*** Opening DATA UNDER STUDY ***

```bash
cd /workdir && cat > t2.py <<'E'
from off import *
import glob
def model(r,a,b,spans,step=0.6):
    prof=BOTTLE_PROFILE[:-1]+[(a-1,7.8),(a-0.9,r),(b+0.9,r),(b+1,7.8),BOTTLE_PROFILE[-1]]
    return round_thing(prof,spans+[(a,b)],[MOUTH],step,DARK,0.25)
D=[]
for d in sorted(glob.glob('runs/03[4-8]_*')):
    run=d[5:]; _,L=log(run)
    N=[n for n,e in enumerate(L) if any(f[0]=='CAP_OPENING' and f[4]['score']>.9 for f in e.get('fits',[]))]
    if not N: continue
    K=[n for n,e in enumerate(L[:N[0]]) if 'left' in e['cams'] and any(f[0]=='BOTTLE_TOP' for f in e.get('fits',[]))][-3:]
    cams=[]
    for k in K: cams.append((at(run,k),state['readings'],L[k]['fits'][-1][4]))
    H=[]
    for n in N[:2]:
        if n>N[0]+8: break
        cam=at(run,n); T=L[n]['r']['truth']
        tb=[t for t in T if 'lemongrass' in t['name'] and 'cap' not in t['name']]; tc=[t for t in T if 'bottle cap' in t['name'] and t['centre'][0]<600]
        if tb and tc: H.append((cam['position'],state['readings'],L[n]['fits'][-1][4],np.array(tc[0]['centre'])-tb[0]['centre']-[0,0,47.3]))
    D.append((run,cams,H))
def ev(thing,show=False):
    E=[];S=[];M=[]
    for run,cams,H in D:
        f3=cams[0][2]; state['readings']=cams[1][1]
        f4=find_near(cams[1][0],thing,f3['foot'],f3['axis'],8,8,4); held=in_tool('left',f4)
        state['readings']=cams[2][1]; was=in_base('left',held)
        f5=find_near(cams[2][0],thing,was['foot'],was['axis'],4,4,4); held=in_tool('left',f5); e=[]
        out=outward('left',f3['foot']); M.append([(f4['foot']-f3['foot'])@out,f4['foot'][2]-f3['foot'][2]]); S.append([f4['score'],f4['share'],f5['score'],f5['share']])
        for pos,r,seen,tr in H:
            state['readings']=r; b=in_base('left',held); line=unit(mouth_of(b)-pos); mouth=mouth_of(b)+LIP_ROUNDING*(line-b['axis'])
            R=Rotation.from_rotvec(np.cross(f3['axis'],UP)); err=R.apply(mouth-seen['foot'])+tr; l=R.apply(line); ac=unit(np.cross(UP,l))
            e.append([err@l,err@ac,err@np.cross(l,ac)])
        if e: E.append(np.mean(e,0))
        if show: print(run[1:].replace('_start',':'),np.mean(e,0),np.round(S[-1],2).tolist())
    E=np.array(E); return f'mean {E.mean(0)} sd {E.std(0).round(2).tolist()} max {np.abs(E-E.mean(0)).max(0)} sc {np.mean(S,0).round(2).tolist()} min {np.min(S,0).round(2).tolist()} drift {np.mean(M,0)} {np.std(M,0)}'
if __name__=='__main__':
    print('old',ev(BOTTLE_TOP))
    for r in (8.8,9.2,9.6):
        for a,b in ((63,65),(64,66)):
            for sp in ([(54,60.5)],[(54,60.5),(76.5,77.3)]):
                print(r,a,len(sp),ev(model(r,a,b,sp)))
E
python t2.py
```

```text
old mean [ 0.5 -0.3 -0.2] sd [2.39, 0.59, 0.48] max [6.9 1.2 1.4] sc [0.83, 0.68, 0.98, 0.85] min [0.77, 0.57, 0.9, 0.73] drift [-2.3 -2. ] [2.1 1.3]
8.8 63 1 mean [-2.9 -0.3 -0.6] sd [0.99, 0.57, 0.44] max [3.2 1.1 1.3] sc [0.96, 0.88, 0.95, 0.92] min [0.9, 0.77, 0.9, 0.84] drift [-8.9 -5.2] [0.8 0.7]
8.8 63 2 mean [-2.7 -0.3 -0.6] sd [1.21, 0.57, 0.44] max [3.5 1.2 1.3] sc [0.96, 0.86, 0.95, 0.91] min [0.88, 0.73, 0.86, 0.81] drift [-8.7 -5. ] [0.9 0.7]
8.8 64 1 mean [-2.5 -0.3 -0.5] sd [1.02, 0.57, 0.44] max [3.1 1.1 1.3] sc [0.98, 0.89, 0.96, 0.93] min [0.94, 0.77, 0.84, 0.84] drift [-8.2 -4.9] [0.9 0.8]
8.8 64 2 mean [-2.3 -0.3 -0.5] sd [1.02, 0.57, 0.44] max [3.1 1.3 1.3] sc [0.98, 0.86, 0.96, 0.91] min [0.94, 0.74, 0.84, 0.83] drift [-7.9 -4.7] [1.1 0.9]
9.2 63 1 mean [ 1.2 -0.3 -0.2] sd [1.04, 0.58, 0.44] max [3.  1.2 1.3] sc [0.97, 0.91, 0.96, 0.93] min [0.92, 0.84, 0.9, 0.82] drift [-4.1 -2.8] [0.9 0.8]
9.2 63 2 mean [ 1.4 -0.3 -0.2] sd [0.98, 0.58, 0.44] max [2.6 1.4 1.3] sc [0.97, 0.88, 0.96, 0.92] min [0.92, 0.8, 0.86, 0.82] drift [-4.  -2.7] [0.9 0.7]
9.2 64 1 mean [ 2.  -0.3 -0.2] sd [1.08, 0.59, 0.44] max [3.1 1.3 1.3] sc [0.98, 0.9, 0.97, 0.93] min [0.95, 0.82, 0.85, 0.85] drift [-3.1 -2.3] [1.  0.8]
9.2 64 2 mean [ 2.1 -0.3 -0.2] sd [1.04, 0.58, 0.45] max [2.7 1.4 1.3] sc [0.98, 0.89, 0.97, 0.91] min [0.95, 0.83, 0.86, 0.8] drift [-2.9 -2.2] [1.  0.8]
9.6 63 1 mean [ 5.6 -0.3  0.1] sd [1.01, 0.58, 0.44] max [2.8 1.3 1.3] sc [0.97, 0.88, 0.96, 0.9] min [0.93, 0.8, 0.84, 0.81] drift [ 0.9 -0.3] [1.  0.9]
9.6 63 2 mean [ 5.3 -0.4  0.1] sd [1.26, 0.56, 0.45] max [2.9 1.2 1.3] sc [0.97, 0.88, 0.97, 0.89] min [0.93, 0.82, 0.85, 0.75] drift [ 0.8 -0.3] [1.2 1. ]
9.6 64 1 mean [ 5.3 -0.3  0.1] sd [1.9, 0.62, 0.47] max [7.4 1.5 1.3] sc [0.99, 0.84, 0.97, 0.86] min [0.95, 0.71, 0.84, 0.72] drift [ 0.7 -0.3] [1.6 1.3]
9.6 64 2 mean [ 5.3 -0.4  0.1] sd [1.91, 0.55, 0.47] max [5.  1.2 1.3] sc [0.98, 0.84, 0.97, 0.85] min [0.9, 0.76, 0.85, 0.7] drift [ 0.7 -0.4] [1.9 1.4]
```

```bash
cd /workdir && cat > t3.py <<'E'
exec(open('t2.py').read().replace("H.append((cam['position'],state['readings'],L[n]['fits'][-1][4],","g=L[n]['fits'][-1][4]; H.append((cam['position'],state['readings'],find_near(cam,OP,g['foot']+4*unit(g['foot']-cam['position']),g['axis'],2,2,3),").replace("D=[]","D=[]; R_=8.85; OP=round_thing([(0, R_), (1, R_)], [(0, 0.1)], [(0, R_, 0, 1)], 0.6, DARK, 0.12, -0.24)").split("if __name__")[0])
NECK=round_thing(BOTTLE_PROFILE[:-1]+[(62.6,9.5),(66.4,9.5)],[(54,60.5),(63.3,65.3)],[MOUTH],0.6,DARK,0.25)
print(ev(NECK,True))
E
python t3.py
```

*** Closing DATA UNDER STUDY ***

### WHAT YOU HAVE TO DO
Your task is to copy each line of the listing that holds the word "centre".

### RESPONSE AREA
        tb=[t for t in T if 'lemongrass' in t['name'] and 'cap' not in t['name']]; tc=[t for t in T if 'bottle cap' in t['name'] and t['centre'][0]<600]
        if tb and tc: H.append((cam['position'],state['readings'],L[n]['fits'][-1][4],np.array(tc[0]['centre'])-tb[0]['centre']-[0,0,47.3]))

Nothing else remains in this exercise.